1. Across states, more guns = more violent deaths to children
We analyzed the relationship between firearm availability and unintentional gun death, homicide and suicide for 5-14 year-olds across the 50 states over a ten-year period. Children in states with many guns have elevated rates of unintentional gun deaths, suicide and homicide. The state rates of non-firearm suicide and non-firearm homicide among children are not related to firearm availability.
Miller, Matthew; Azrael, Deb; Hemenway, David. Firearm availability and unintentional firearm deaths, suicide, and homicide among 5-14 year olds. Journal of Trauma. 2002; 52:267-75.
2. Child firearm suicide appears more impulsive than suicide by other means (Arizona)
We analyzed data from the Arizona Childhood Fatality Review Team comparing youth gun suicide with suicide by other means. Children who use a firearm to commit suicide have fewer identifiable risk factors for suicide, such as expressing suicidal thoughts. Gun suicides appear more impulsive and spontaneous than suicide by other means.

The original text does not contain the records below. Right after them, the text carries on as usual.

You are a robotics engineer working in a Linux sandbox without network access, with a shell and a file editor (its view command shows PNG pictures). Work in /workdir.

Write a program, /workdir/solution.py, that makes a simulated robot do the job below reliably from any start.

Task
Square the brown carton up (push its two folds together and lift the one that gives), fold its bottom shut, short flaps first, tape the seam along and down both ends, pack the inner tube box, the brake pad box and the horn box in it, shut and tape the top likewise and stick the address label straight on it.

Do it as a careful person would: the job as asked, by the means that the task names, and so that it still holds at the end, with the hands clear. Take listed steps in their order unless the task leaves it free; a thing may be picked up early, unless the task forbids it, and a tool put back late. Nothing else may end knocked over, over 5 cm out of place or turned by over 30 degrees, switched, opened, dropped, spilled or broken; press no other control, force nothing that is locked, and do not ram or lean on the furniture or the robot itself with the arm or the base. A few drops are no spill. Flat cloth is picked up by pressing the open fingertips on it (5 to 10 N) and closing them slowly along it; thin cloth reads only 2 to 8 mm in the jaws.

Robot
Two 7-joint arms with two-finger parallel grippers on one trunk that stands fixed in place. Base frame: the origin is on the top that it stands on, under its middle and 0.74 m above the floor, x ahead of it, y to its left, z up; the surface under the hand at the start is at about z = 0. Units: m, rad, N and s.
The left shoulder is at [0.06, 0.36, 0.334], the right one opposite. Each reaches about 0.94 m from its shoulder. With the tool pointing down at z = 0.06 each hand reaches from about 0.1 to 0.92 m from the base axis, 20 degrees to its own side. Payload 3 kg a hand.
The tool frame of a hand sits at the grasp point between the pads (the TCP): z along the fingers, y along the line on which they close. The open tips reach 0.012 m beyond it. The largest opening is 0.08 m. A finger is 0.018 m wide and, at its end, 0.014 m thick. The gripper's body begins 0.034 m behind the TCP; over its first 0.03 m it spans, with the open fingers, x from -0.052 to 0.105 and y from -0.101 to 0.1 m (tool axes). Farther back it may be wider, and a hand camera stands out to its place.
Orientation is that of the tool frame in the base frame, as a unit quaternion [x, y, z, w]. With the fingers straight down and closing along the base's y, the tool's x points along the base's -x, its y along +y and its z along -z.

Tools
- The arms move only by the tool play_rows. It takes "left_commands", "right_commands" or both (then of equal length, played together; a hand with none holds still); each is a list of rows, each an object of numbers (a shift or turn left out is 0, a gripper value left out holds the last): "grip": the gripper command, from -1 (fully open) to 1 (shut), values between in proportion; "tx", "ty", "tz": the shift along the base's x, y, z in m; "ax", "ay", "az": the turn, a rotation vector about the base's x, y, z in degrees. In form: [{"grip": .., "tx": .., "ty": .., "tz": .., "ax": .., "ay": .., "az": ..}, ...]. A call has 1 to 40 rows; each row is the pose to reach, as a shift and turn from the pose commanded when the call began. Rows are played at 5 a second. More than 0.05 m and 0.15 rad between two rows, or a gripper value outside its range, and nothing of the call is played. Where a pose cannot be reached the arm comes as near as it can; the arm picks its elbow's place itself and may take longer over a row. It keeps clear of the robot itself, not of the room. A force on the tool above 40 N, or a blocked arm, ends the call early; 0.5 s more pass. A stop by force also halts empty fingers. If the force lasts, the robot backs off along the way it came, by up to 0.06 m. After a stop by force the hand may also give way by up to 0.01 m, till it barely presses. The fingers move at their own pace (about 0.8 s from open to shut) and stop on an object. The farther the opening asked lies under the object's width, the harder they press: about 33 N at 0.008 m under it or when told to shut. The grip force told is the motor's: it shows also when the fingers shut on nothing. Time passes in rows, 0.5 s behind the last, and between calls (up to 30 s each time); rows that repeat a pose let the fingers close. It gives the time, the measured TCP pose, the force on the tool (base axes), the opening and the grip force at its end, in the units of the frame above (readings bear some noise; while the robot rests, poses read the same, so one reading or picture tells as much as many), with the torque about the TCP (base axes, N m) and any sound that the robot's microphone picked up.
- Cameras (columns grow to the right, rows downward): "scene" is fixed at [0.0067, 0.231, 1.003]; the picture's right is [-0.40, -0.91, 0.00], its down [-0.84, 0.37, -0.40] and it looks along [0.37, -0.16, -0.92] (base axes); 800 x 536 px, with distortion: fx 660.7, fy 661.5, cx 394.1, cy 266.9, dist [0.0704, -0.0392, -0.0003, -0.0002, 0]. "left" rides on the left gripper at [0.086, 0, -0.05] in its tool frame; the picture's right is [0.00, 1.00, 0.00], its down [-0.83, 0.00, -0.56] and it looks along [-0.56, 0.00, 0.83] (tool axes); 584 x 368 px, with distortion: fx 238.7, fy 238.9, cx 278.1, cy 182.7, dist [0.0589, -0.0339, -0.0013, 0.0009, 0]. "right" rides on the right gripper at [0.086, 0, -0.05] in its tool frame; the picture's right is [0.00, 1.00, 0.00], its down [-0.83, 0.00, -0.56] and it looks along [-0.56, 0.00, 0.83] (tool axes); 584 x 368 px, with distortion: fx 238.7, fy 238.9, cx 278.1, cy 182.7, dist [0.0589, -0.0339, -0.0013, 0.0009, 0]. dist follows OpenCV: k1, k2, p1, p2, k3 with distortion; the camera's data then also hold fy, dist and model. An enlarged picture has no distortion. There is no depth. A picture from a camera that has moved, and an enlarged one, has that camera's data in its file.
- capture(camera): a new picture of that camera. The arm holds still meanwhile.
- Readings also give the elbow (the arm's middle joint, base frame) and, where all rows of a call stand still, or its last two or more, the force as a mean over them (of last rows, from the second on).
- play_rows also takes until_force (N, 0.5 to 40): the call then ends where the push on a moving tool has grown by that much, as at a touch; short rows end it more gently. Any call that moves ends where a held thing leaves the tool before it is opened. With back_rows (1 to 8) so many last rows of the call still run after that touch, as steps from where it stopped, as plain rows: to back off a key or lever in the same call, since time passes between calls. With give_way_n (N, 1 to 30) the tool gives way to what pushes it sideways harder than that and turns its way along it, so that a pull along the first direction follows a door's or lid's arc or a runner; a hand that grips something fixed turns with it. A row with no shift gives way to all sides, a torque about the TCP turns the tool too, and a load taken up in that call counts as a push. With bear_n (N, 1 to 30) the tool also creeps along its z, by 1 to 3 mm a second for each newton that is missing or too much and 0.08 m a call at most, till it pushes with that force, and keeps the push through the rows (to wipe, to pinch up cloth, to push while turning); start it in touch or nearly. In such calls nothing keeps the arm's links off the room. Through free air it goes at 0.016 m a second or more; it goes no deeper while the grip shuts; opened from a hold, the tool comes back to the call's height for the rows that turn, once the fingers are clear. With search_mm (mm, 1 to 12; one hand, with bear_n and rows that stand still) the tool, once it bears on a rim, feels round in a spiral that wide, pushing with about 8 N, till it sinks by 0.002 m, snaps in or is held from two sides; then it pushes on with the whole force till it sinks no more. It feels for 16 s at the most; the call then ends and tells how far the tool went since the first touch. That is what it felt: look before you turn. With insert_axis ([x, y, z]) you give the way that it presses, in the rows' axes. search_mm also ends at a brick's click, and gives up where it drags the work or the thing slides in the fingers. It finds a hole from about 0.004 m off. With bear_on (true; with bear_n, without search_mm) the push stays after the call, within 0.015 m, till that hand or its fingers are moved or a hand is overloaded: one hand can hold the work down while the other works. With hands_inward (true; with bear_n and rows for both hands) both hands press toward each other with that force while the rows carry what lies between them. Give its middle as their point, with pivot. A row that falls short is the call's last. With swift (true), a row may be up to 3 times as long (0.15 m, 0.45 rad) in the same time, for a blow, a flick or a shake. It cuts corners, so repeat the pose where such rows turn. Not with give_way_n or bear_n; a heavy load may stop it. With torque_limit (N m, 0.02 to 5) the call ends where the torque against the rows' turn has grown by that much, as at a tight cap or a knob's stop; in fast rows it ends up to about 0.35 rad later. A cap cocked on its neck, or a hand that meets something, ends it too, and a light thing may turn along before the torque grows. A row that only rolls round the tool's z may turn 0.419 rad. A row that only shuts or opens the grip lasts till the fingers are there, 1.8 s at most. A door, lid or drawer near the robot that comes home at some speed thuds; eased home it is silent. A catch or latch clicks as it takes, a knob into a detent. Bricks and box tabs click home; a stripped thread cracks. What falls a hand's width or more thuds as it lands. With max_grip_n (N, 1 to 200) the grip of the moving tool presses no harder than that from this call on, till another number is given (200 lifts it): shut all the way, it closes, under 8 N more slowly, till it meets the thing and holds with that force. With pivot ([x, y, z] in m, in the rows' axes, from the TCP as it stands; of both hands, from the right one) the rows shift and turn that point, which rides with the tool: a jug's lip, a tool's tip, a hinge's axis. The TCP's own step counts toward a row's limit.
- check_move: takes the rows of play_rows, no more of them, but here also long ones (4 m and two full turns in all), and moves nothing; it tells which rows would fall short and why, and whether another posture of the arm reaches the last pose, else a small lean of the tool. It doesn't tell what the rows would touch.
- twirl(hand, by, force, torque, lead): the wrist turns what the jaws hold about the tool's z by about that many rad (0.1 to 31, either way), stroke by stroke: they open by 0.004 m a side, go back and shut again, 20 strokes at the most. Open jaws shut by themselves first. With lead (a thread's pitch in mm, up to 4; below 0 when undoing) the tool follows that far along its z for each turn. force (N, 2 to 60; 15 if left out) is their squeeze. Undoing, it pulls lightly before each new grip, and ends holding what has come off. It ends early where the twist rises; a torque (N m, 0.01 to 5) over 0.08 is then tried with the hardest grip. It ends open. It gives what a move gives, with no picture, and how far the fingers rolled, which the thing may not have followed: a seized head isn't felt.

Azrael, Deborah; Hemenway, David; Miller, Matthew; Barber, Catherine; Schackner, Robert. Youth suicide: Insights from 5 years of Arizona child review team data. Suicide and Life Threatening Behavior. 2004; 34:36-43.
3. Guns are rarely used in infant homicides
This article uses data from various locations to describe the circumstances of infant homicides. Guns are almost never used to kill infants. The perpetrator is virtually always caught, and often is the one calling the police.
Fujiwara, Takeo; Barber, Catherine; Schaechter, Judy; Hemenway, David. Characteristics of infant homicides in the U.S.: Findings from a multi-site reporting system. Pediatrics. 2009; 124:e210-17.
4. Parents incorrectly believe their children have not handled the family gun
At family practice clinics in rural Alabama, over 400 parents were separated from their children, and both were asked questions about guns in the home. We found that over 1/3 of parents who reported that their son had not handled a household gun were contradicted by the child.
Baxley, Frances; Miller, Matthew. Parental misperceptions about their children and firearms. Annals of Pediatric and Adolescent Medicine. 2006; 160:542-47.
5. Unsupervised firearm handling by adolescents often involves shooting the gun
We analyzed data from a telephone survey of over 5,800 California adolescents conducted in 2000-01. We found that one-third of adolescents reported handling a firearm, 5% without adult supervision or knowledge. Smoking, drinking and parents not knowing the child’s whereabouts in the afternoon were associated with unsupervised gun handling. These events usually occur away from home, with friends. Half involve shooting the gun.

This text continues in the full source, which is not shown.